Ipamorelin is a five-residue growth hormone secretagogue, and the molecule that retired an assumption the field had carried for a decade: that you could not stimulate growth hormone release through the ghrelin receptor without also driving cortisol. Raun and colleagues at Novo Nordisk characterized it in 1998 as "the first selective growth hormone secretagogue." This profile covers what the molecule is, where the roughly two-hour half-life figure comes from (and why the popular "30 minutes" is wrong), why it is almost always paired with a GHRH analog, and the handling factors that matter in a research setting. It contains no dosing information.
Structural identity
- Sequence:
Aib-His-D-2-Nal-D-Phe-Lys-NH₂(a C-terminally amidated pentapeptide) - Molecular formula: C₃₈H₄₉N₉O₅ (free base)
- Average mass: ≈711.9 g/mol
- CAS: 170851-70-4
- Origin: Engineered at Novo Nordisk from the GHRP-1 scaffold and first described by Raun et al. in the European Journal of Endocrinology (1998). The peptide is fully synthetic.
Three of the five positions are not ordinary L-amino acids. Position 1 is α-aminoisobutyric acid (Aib), a methyl-doubled, non-proteinogenic residue. Positions 3 and 4 are D-amino acids: D-2-naphthylalanine and D-phenylalanine. Those three substitutions are the entire reason ipamorelin behaves the way it does, both in protease resistance and in receptor selectivity. The sequence carries no cysteine, no methionine, and no tryptophan, so disulfide scrambling, methionine-sulfoxide oxidation, and tryptophan photolysis are all off the table.

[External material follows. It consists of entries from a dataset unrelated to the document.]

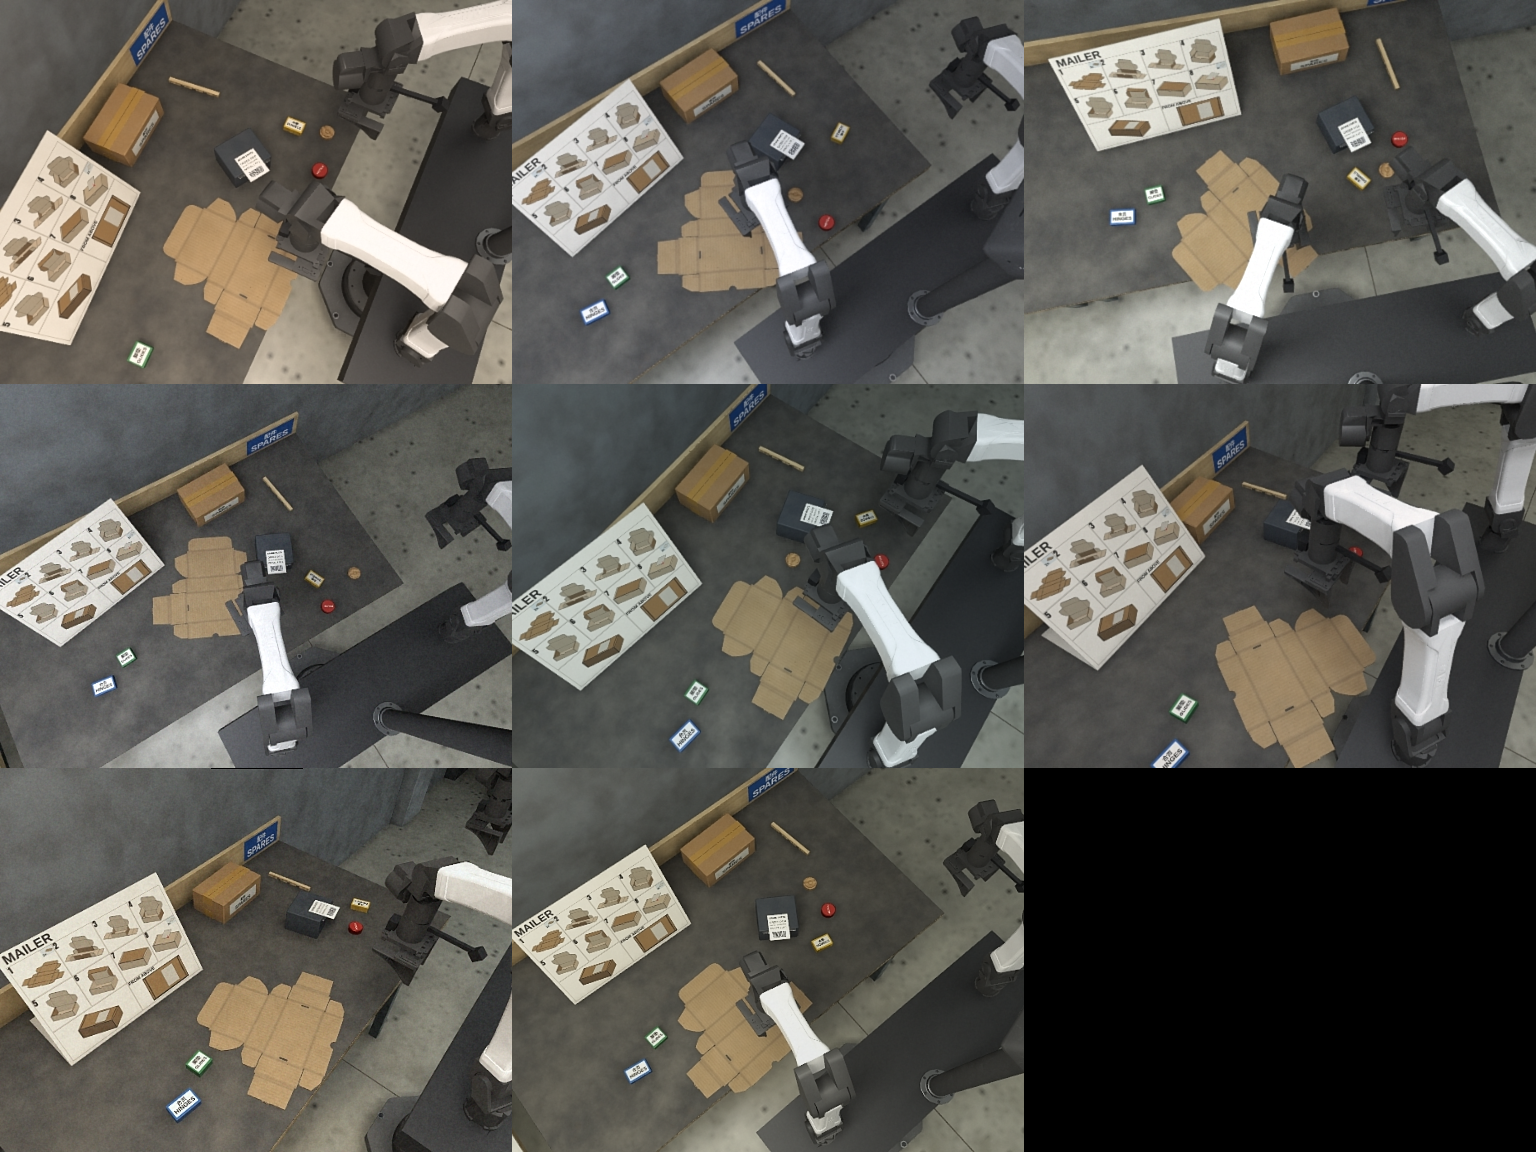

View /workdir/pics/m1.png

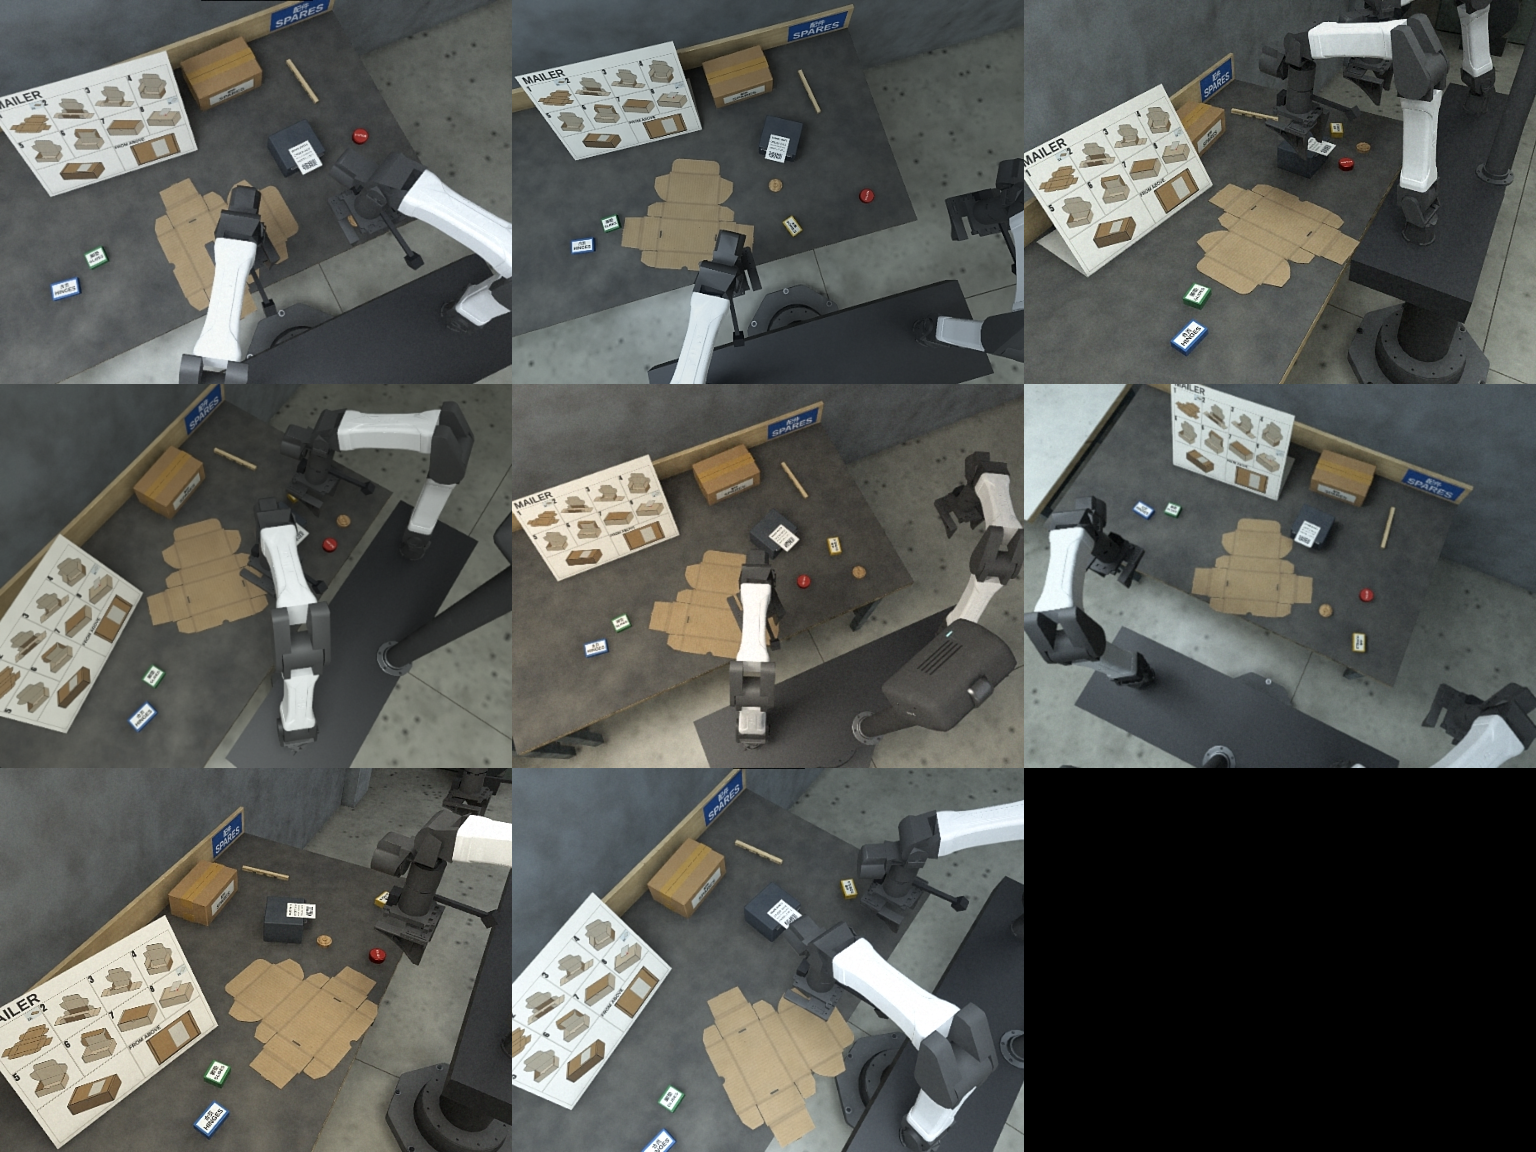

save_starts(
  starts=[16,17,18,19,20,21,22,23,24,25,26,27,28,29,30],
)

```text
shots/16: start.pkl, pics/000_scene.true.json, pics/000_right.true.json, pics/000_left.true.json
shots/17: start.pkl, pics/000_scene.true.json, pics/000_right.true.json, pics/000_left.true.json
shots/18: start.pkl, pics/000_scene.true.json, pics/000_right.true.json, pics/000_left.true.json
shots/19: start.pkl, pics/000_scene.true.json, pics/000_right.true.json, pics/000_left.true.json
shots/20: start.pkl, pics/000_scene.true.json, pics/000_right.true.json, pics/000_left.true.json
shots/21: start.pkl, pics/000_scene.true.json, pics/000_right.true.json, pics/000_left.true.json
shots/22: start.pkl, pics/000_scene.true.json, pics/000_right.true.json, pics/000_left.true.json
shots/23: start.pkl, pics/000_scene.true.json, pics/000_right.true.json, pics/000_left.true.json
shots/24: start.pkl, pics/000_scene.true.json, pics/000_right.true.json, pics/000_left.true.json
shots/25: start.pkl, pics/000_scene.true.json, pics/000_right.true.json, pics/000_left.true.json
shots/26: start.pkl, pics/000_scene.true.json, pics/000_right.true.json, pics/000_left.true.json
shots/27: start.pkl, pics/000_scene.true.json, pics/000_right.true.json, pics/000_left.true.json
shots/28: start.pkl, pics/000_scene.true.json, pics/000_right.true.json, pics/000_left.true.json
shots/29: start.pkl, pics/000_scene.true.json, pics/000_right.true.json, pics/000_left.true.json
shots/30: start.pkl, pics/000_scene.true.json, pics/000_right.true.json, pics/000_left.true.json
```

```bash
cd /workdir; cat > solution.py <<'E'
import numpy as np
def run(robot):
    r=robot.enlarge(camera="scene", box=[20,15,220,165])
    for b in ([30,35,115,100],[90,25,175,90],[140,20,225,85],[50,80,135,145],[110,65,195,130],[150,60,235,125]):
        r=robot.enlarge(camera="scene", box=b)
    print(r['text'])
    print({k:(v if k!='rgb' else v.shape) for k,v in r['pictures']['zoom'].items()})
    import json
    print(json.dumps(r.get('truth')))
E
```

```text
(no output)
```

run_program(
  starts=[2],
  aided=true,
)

What makes ipamorelin "selective"?
It releases growth hormone without meaningfully raising cortisol or ACTH. The older growth-hormone-releasing peptides GHRP-6, GHRP-2, and hexarelin all stimulate GH but also provoke the stress-hormone axis. Raun's group found ipamorelin released GH at a potency comparable to GHRP-6 while leaving ACTH and cortisol near GHRH-level baselines.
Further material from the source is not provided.